With a sigh, David set his coffee cup down. “Well, since I have the afternoon free, I suppose I’ll stroll over to the fort.” She wanted him to promise more than that, he could see it in those tragic green eyes. But he couldn’t. Not yet. First he wanted to verify her story. He wouldn’t wish any woman to be forced into her situation, but he wasn’t about to be duped again.
He pushed back his chair. “Perhaps we shall meet again later.”
She opened her mouth and closed it.
David paid for the food and walked out into th
e bright sunlight. The wind over the prairie made the air bearable. He’d left his luggage in the tavern owner’s keeping, and now he took his time getting over to the fort. A sliver of conscience chided him—he ought to have escorted Millie to some safer place, but where would that be?

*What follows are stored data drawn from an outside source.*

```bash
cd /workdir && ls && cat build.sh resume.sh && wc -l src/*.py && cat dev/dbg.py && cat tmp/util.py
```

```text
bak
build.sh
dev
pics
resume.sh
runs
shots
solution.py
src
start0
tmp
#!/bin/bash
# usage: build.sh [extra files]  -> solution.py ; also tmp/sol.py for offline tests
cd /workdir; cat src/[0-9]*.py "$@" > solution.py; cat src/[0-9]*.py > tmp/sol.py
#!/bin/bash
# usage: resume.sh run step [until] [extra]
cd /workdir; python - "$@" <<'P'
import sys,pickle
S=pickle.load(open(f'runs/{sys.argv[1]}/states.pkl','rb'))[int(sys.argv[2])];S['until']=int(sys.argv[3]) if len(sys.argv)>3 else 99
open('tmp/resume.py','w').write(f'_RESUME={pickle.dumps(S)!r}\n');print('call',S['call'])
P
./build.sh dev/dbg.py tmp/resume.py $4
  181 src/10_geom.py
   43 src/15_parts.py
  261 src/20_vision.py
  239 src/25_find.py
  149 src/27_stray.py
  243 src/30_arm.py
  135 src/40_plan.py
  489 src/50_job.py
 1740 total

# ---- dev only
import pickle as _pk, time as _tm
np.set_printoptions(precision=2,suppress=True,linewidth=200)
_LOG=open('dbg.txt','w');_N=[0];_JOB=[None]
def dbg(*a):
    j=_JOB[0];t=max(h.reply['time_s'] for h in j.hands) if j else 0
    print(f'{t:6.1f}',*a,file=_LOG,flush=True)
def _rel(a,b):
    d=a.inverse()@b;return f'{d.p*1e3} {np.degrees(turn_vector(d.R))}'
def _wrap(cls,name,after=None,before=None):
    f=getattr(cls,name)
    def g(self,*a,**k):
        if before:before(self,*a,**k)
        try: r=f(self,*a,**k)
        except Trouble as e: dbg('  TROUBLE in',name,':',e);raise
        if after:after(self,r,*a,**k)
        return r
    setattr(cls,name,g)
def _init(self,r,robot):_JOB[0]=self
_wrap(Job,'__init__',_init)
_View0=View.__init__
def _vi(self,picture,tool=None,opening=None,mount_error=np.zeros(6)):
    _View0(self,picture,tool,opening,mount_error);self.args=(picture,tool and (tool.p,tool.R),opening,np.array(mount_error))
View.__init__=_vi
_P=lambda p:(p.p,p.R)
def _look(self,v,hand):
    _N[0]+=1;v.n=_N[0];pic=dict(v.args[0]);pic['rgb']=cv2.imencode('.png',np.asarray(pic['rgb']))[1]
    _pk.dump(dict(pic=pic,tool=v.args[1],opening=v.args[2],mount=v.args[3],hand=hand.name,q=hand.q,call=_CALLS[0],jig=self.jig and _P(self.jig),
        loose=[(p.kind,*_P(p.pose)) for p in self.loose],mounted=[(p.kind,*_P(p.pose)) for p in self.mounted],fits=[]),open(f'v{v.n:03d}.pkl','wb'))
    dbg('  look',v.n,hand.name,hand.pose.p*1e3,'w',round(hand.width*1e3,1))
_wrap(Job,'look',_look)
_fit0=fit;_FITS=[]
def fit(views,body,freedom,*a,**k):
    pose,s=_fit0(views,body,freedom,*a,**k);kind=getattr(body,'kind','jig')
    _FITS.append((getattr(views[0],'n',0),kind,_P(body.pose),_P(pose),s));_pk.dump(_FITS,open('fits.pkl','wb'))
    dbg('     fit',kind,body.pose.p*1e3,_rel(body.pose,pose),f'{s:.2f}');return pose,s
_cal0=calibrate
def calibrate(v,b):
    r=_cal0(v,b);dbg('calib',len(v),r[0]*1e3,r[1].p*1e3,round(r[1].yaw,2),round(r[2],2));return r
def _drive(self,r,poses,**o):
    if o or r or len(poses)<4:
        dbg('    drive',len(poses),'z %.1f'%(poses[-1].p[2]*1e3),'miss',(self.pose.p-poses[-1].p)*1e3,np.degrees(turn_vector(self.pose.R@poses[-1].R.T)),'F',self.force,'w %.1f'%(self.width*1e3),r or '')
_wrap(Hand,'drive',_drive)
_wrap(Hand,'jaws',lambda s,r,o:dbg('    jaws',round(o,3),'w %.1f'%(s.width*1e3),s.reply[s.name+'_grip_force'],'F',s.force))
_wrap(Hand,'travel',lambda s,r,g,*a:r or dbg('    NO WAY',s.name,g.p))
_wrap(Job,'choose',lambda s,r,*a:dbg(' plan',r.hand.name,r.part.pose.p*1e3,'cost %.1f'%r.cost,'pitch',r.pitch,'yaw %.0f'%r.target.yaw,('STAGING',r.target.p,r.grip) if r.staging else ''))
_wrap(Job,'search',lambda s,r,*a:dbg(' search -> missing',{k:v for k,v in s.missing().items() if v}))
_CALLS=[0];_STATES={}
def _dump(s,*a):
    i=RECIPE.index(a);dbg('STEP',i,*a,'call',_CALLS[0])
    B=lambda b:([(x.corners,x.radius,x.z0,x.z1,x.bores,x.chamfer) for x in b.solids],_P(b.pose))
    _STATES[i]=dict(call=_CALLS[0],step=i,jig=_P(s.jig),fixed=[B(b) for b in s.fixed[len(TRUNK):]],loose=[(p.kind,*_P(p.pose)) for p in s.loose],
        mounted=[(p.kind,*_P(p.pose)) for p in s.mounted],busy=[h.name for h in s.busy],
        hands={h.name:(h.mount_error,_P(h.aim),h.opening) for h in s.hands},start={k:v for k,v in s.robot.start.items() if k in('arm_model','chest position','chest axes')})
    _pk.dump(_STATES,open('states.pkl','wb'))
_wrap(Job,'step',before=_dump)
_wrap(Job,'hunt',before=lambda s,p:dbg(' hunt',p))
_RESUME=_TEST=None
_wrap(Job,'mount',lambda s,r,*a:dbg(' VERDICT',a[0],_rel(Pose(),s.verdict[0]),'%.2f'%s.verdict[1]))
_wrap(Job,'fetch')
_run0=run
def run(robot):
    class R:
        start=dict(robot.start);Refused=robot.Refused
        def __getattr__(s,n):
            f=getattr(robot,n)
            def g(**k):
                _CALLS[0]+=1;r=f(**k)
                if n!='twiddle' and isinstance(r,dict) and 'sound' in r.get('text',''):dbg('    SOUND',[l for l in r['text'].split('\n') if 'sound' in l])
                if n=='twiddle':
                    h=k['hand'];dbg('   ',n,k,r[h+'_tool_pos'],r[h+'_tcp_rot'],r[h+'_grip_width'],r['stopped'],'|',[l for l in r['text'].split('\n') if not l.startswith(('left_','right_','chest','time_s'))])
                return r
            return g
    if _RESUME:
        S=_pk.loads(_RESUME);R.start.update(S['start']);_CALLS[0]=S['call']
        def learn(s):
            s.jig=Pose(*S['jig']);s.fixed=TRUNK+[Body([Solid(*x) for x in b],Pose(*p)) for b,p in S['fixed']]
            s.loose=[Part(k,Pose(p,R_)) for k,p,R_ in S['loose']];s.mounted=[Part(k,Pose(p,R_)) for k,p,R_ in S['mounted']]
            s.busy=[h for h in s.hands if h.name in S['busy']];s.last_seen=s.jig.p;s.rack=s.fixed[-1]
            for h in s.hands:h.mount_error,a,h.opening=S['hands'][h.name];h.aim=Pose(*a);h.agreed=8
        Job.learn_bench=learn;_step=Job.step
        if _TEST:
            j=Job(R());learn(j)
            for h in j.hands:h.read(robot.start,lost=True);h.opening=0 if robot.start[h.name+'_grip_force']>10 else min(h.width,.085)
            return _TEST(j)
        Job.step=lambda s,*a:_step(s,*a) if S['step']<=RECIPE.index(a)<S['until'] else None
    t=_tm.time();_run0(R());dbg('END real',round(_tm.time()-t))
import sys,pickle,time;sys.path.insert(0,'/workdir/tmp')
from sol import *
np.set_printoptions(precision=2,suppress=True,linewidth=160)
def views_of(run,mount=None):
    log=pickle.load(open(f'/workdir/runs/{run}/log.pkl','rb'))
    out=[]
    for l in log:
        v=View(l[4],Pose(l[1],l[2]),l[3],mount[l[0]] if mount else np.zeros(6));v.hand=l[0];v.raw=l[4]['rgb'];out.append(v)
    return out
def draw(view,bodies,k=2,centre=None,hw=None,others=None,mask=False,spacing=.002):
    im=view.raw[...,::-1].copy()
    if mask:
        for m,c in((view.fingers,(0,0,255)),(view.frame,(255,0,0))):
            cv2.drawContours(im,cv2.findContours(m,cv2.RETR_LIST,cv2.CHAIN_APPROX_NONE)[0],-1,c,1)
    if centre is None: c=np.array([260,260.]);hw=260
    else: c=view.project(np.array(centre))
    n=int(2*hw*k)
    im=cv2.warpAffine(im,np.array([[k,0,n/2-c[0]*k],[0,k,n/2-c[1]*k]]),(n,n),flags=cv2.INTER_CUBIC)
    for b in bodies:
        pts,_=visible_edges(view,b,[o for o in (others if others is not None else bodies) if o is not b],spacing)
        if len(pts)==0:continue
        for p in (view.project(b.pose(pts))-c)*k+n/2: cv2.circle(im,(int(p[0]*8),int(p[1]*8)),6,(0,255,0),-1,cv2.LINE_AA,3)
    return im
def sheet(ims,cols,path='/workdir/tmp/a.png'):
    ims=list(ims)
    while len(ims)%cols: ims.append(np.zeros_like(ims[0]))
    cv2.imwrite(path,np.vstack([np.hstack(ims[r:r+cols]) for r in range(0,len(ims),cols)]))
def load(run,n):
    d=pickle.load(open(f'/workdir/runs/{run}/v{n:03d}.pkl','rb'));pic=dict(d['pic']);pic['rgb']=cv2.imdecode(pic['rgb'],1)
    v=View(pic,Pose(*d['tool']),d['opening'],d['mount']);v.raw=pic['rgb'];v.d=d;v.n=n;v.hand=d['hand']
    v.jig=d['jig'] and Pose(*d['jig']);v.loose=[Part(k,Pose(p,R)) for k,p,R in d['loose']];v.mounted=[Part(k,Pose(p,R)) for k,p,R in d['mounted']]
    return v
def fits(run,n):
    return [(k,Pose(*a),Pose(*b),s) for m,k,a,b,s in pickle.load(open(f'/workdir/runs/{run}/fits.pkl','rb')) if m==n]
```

It took only minutes and a confident attitude to admit him to an audience with the colonel. He explained his circumstances and quickly told the officer he’d taken a room at the tavern and planned to take the next day’s stage eastward. He didn’t want the man to think he was here to ask a favor for himself.
“I ran into Mrs. Evans at the stage stop,” he said, watching the colonel’s face. “She’s an old acquaintance of mine.”
“Oh yes. Charming lady. Such a pity.” The colonel shook his head.
“Yes,” David said. “She told me of her cousin’s passing.”
“And her husband as well. He was an excellent chaplain, but he insisted on doing a lot of mission work among the Indians. I fear it killed him.”
“Oh?” David frowned. “I thought illness took them.”
“So it did. Diphtheria, if our surgeon is correct. There was a small outbreak among the Brule Sioux. Mr. Morton wouldn’t stay out of their camp. He did great kindness to the Indians of course, but his job was to see to our men’s spiritual needs. Because he tended to the savages, he’s no longer with us.”
“Ah. But Mr. and Mrs. Morton were Mrs. Evans’s relatives?”
“So I understand. My wife was very friendly with Polly Morton. She informed me that on her deathbed Polly was fretting. She’d just received a letter saying her cousin was coming for a visit, and she wanted everything neat and clean. My wife assured her we’d get a striker—that is, an enlisted man—to redd up the house for her. Unfortunately, I ended up hiring a couple of men to pack up their belongings instead.”
David left the colonel’s office vaguely ill at ease. Millie’s story seemed to be true, and the cousin had indeed expected her arrival. That was comforting. The part that bothered him was his perceived responsibility. What did Millie expect him to do?